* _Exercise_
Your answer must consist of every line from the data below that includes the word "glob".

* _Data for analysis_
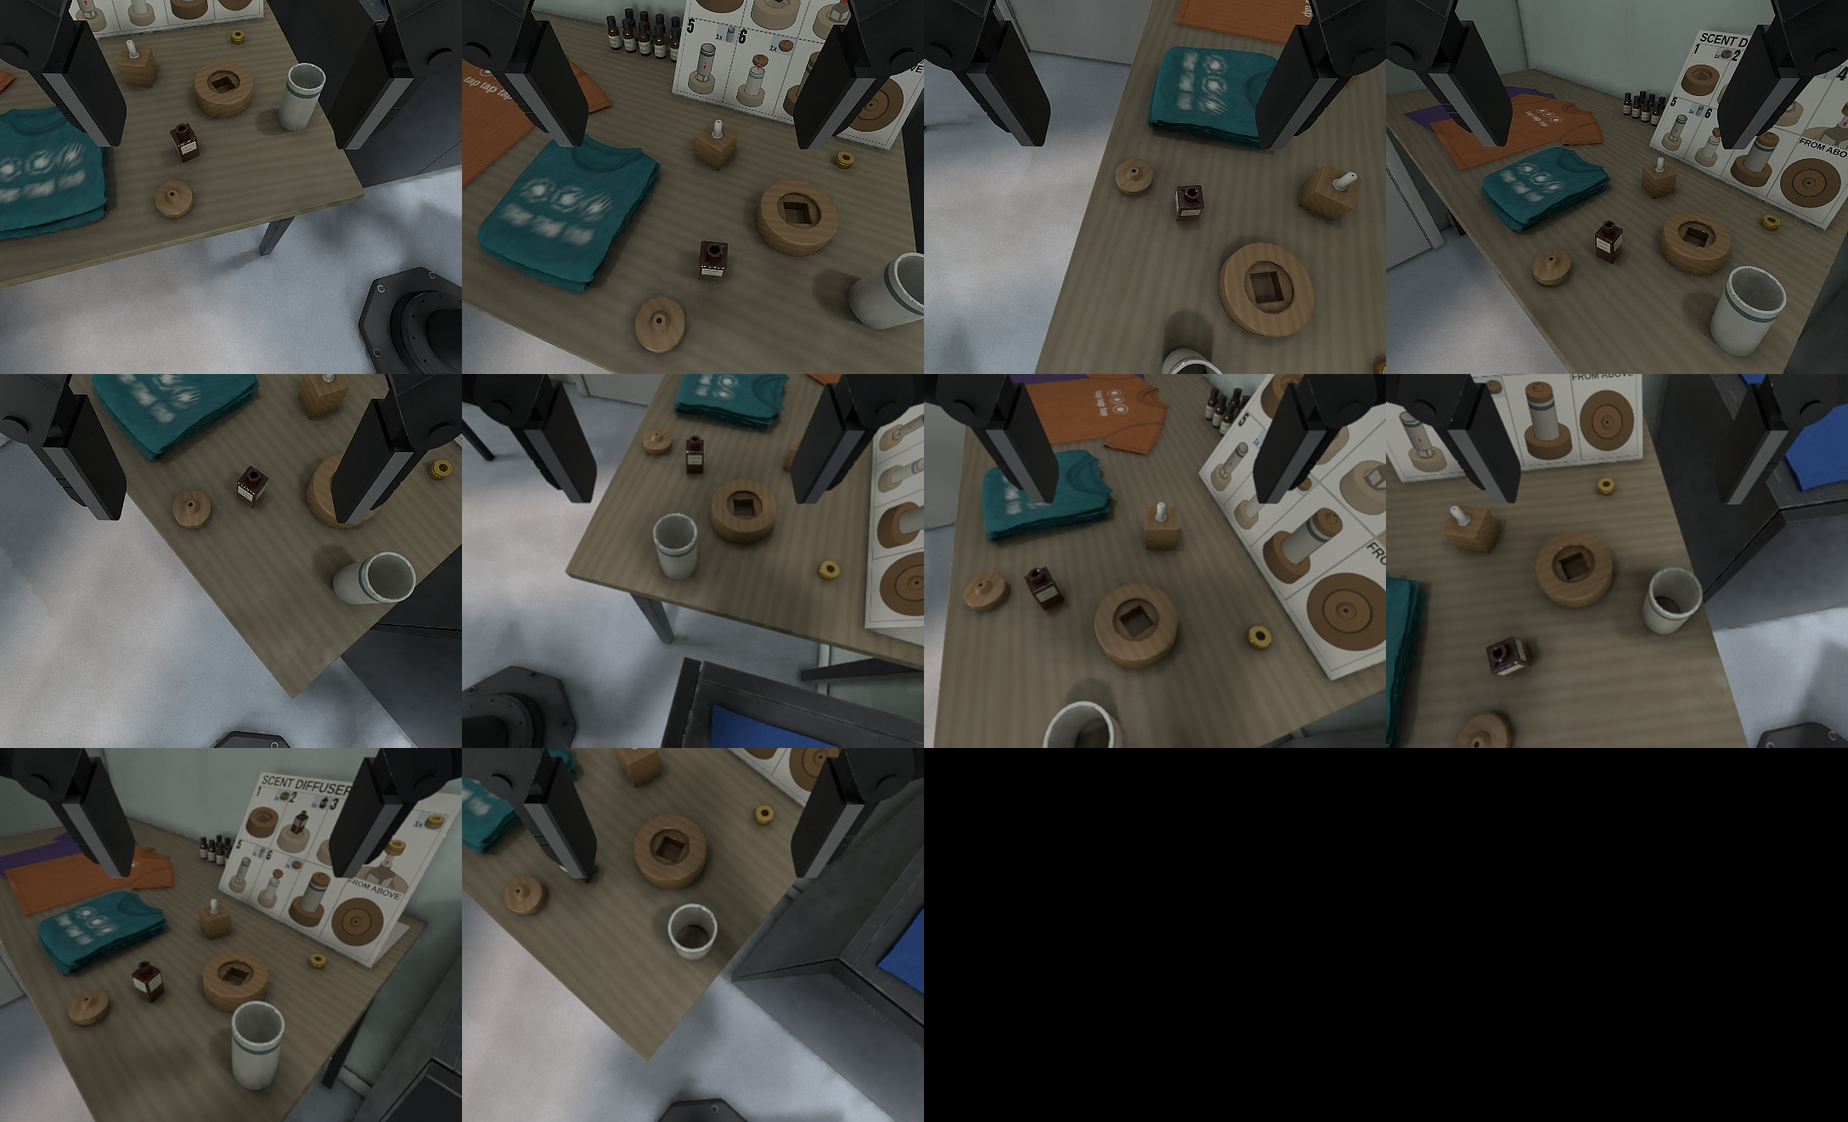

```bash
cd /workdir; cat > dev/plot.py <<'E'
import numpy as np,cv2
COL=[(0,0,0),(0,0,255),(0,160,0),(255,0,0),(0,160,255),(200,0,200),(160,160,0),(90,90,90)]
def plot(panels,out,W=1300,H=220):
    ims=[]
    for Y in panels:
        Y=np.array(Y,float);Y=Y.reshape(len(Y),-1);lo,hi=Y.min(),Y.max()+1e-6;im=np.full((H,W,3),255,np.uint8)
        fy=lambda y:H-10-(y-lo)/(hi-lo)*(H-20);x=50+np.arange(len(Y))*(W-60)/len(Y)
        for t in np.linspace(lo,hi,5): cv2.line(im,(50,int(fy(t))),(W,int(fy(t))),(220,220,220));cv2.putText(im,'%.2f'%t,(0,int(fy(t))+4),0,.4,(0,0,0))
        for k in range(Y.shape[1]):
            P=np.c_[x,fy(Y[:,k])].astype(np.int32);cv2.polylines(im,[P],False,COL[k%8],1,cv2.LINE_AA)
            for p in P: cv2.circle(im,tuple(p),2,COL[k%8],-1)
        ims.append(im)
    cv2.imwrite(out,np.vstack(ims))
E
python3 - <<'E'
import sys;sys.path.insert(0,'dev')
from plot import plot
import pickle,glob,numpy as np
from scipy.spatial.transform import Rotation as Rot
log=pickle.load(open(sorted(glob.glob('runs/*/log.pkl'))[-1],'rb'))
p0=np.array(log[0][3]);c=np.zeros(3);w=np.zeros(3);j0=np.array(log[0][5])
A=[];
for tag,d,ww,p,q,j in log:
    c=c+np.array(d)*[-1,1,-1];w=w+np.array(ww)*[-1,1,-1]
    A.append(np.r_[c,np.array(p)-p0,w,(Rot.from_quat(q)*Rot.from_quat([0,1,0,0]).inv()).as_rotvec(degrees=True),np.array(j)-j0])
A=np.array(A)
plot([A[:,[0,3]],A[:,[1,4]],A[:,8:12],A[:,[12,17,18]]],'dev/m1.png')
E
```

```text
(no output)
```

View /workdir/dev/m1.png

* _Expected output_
import pickle,glob,numpy as np
log=pickle.load(open(sorted(glob.glob('runs/*/log.pkl'))[-1],'rb'))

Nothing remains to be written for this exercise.